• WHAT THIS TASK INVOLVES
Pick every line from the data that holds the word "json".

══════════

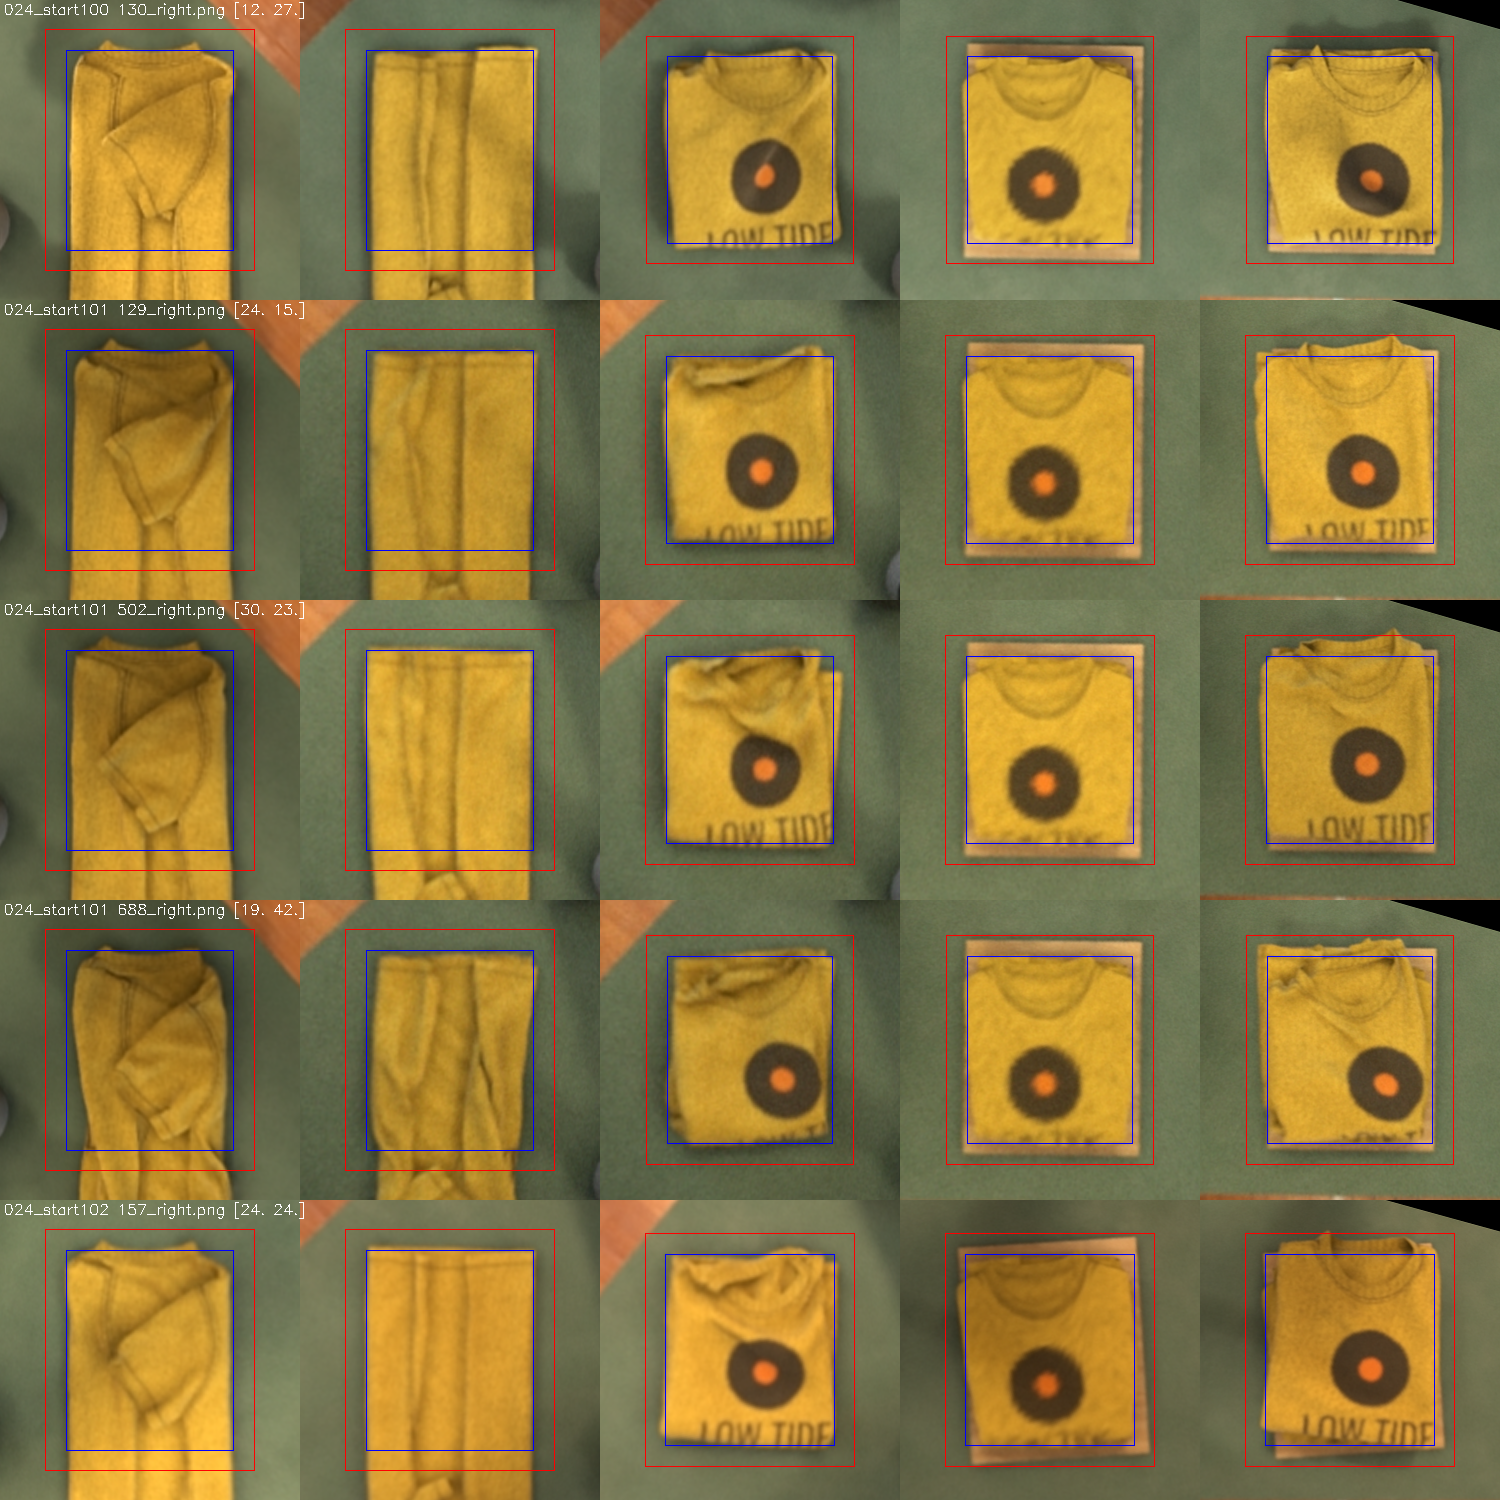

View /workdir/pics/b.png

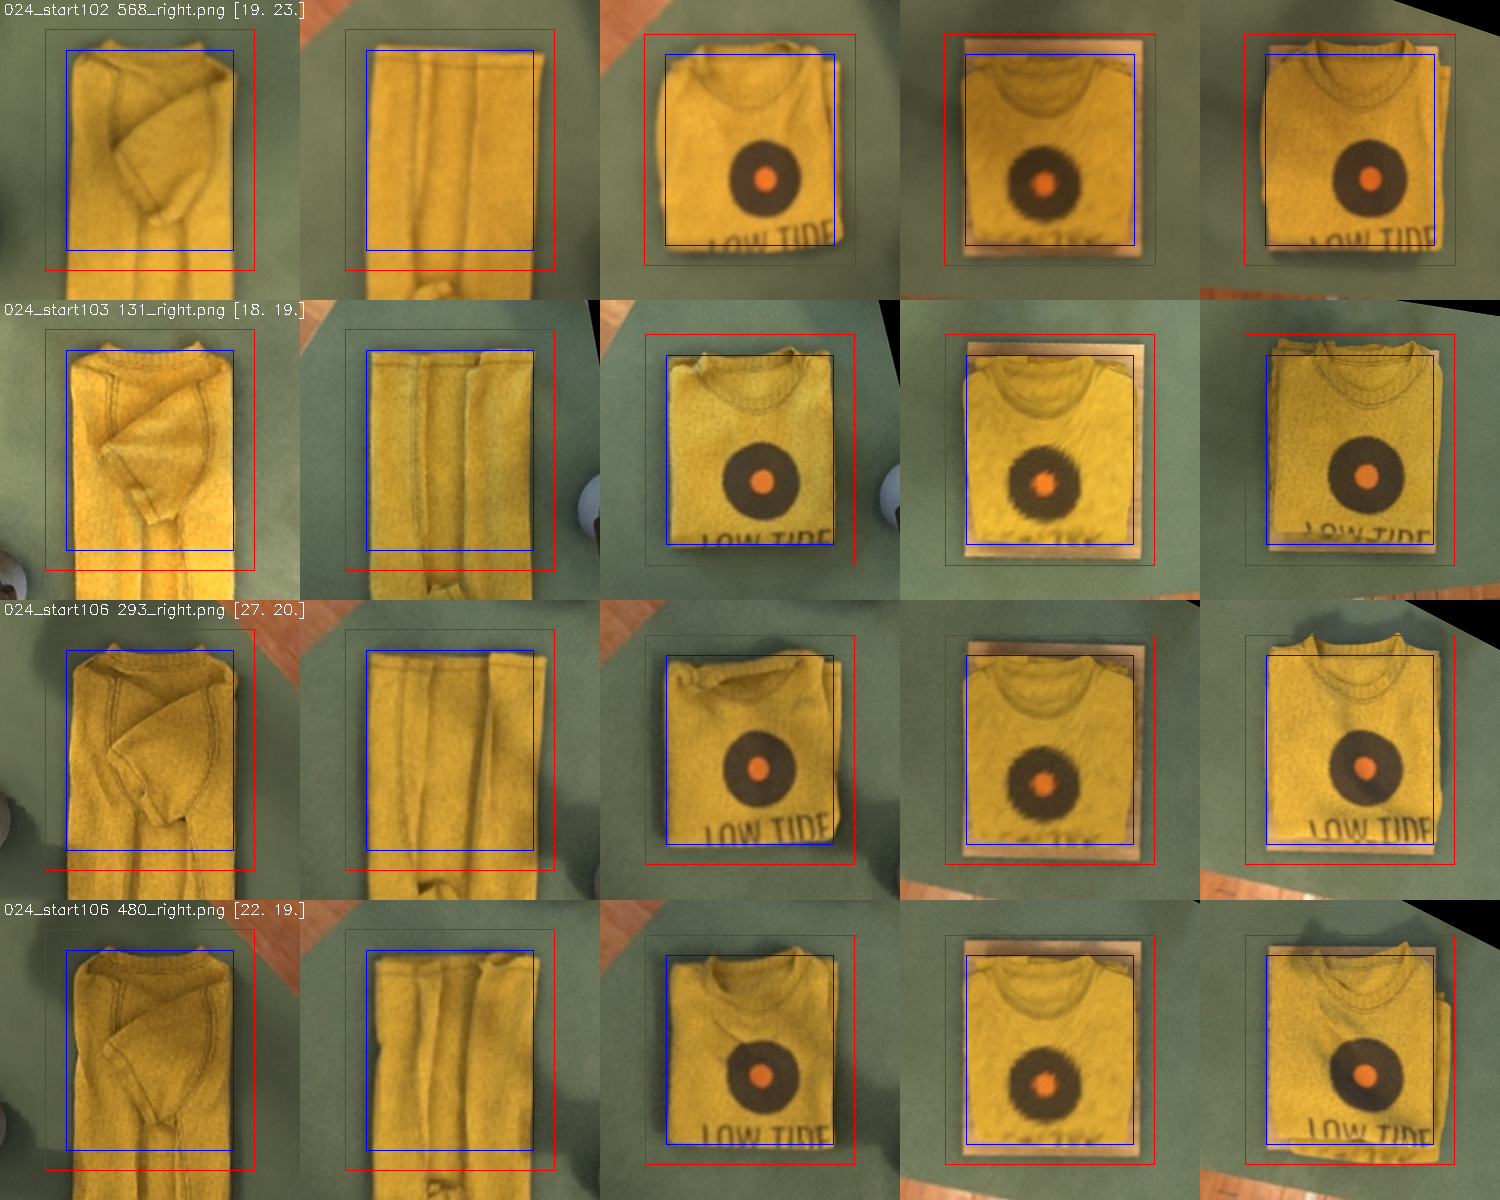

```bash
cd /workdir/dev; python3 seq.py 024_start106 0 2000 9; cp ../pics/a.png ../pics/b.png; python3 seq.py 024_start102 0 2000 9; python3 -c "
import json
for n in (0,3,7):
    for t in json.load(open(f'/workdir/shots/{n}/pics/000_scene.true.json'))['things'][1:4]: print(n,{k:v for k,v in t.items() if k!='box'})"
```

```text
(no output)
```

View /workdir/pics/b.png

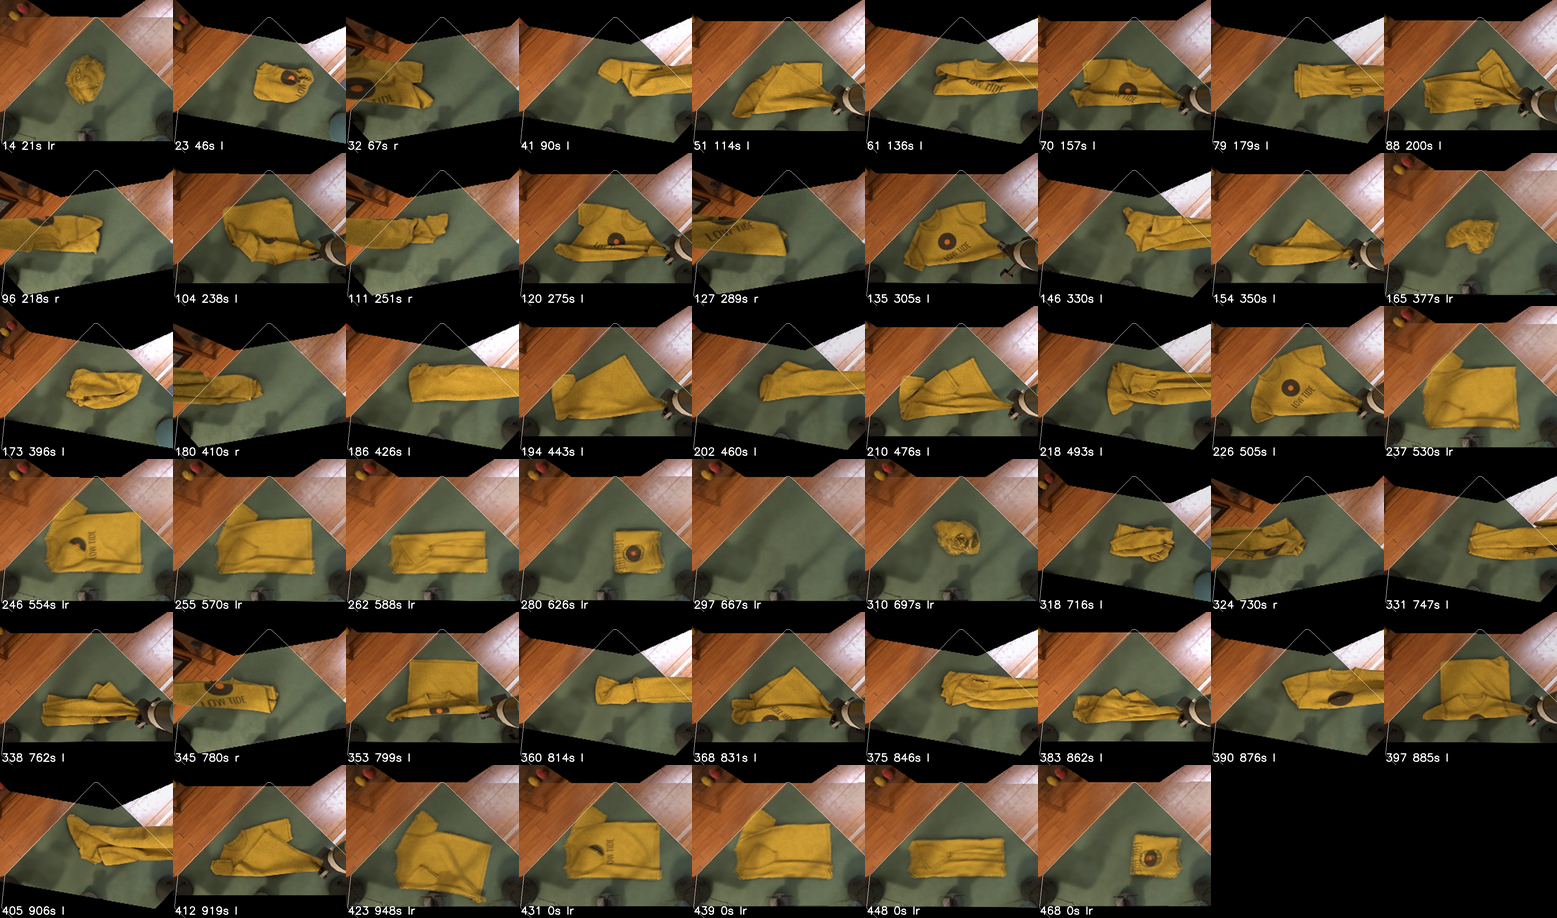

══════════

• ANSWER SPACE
import json
    for t in json.load(open(f'/workdir/shots/{n}/pics/000_scene.true.json'))['things'][1:4]: print(n,{k:v for k,v in t.items() if k!='box'})"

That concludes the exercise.